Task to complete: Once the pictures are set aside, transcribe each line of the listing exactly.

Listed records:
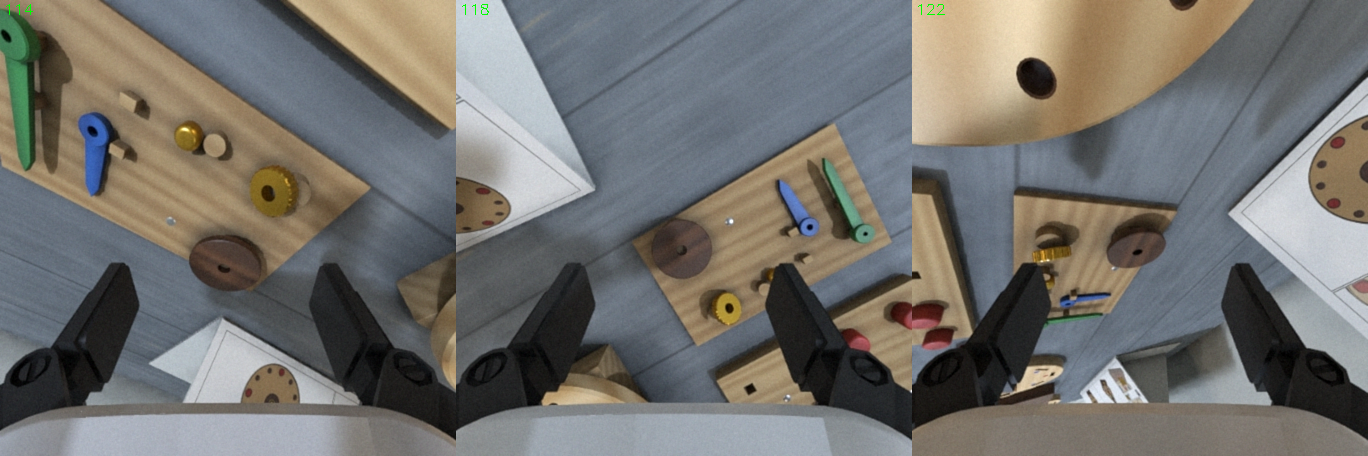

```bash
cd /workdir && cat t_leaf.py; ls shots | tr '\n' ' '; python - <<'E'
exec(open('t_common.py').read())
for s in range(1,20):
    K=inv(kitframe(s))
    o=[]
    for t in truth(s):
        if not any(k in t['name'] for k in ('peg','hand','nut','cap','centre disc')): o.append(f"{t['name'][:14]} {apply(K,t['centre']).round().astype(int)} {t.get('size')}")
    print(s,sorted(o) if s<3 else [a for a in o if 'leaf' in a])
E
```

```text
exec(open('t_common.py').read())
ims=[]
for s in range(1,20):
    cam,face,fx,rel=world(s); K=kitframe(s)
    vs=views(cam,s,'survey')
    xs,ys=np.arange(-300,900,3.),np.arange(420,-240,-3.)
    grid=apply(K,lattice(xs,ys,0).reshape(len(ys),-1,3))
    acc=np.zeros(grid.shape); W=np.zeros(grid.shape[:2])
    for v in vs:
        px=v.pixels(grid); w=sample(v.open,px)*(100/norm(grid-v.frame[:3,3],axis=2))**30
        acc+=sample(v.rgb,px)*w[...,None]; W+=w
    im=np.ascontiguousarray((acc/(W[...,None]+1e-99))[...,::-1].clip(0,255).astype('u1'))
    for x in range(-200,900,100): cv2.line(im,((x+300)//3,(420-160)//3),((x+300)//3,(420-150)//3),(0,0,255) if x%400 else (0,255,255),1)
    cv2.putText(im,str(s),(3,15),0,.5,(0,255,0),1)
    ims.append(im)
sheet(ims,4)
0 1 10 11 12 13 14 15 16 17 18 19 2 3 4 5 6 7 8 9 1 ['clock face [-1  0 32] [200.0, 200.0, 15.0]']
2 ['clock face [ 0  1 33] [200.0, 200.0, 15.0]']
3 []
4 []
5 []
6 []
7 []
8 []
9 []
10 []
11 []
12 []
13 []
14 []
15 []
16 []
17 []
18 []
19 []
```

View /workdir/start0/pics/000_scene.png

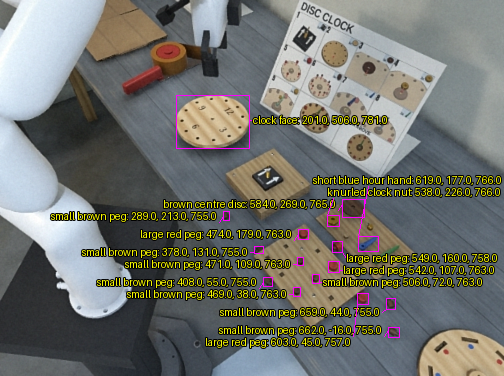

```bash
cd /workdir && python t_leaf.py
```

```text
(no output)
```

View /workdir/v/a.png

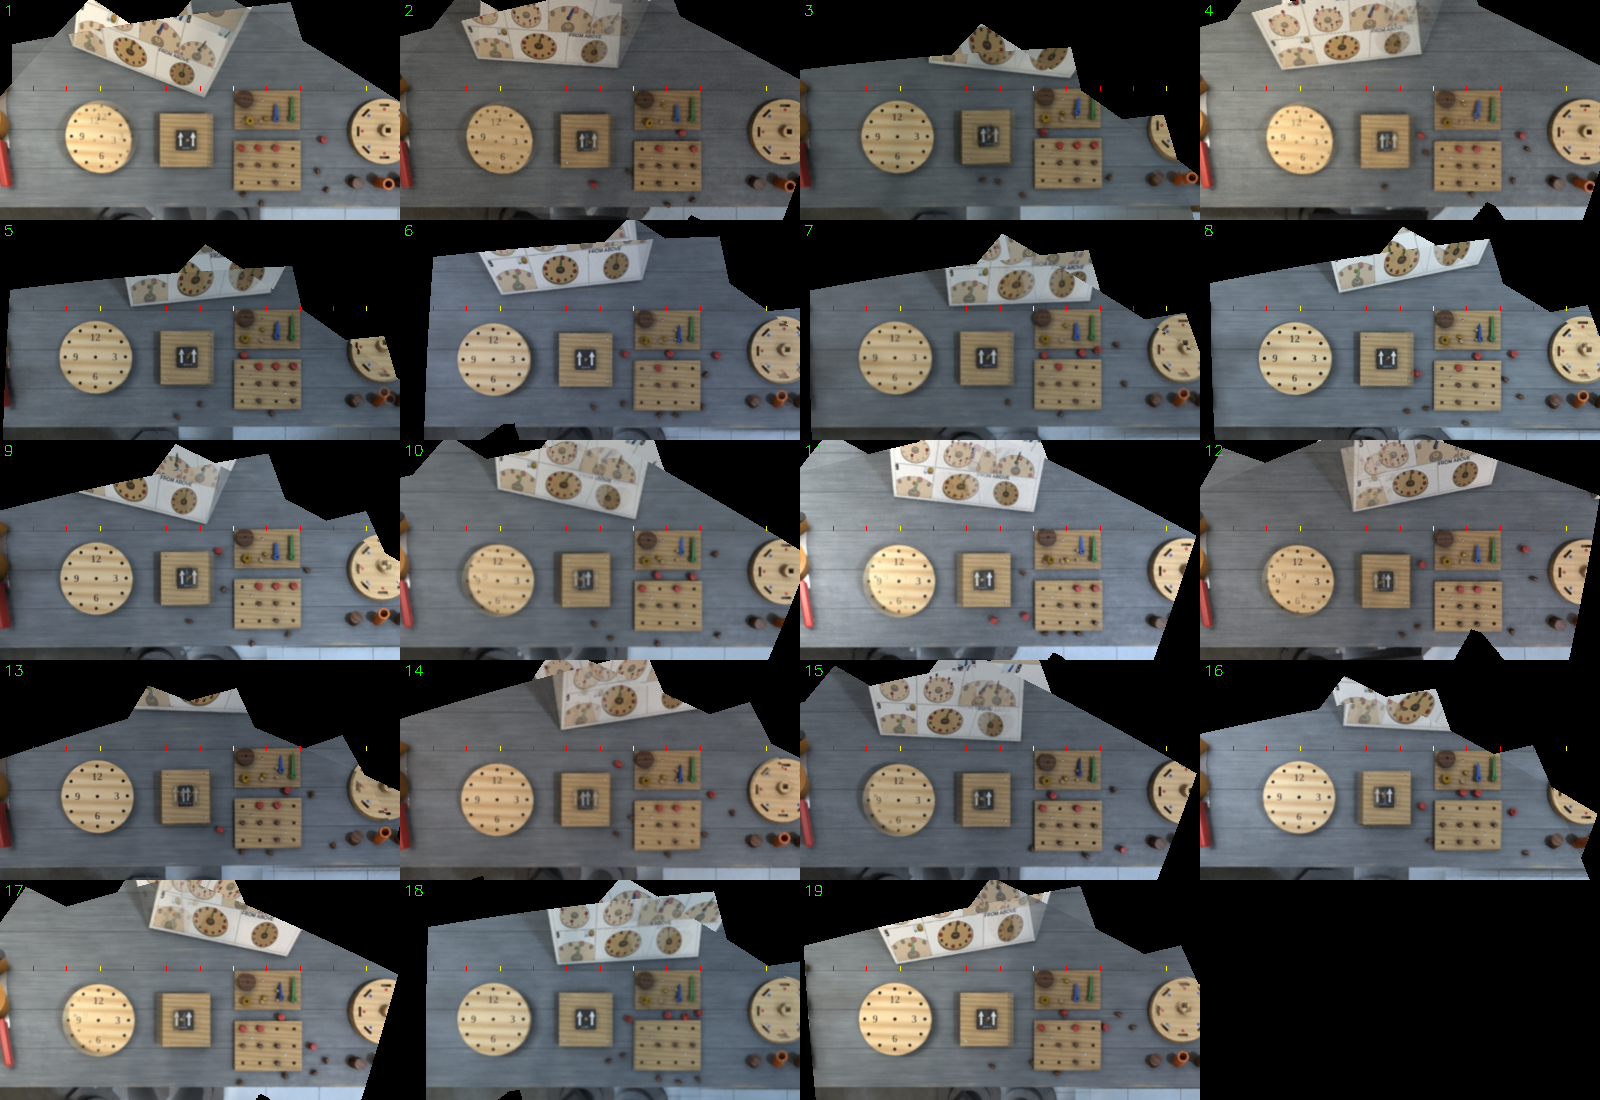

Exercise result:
```bash
cd /workdir && cat t_leaf.py; ls shots | tr '\n' ' '; python - <<'E'
exec(open('t_common.py').read())
for s in range(1,20):
    K=inv(kitframe(s))
    o=[]
    for t in truth(s):
        if not any(k in t['name'] for k in ('peg','hand','nut','cap','centre disc')): o.append(f"{t['name'][:14]} {apply(K,t['centre']).round().astype(int)} {t.get('size')}")
    print(s,sorted(o) if s<3 else [a for a in o if 'leaf' in a])
E
```

```text
exec(open('t_common.py').read())
ims=[]
for s in range(1,20):
    cam,face,fx,rel=world(s); K=kitframe(s)
    vs=views(cam,s,'survey')
    xs,ys=np.arange(-300,900,3.),np.arange(420,-240,-3.)
    grid=apply(K,lattice(xs,ys,0).reshape(len(ys),-1,3))
    acc=np.zeros(grid.shape); W=np.zeros(grid.shape[:2])
    for v in vs:
        px=v.pixels(grid); w=sample(v.open,px)*(100/norm(grid-v.frame[:3,3],axis=2))**30
        acc+=sample(v.rgb,px)*w[...,None]; W+=w
    im=np.ascontiguousarray((acc/(W[...,None]+1e-99))[...,::-1].clip(0,255).astype('u1'))
    for x in range(-200,900,100): cv2.line(im,((x+300)//3,(420-160)//3),((x+300)//3,(420-150)//3),(0,0,255) if x%400 else (0,255,255),1)
    cv2.putText(im,str(s),(3,15),0,.5,(0,255,0),1)
    ims.append(im)
sheet(ims,4)
0 1 10 11 12 13 14 15 16 17 18 19 2 3 4 5 6 7 8 9 1 ['clock face [-1  0 32] [200.0, 200.0, 15.0]']
2 ['clock face [ 0  1 33] [200.0, 200.0, 15.0]']
3 []
4 []
5 []
6 []
7 []
8 []
9 []
10 []
11 []
12 []
13 []
14 []
15 []
16 []
17 []
18 []
19 []
```

View /workdir/start0/pics/000_scene.png


```bash
cd /workdir && python t_leaf.py
```

```text
(no output)
```

View /workdir/v/a.png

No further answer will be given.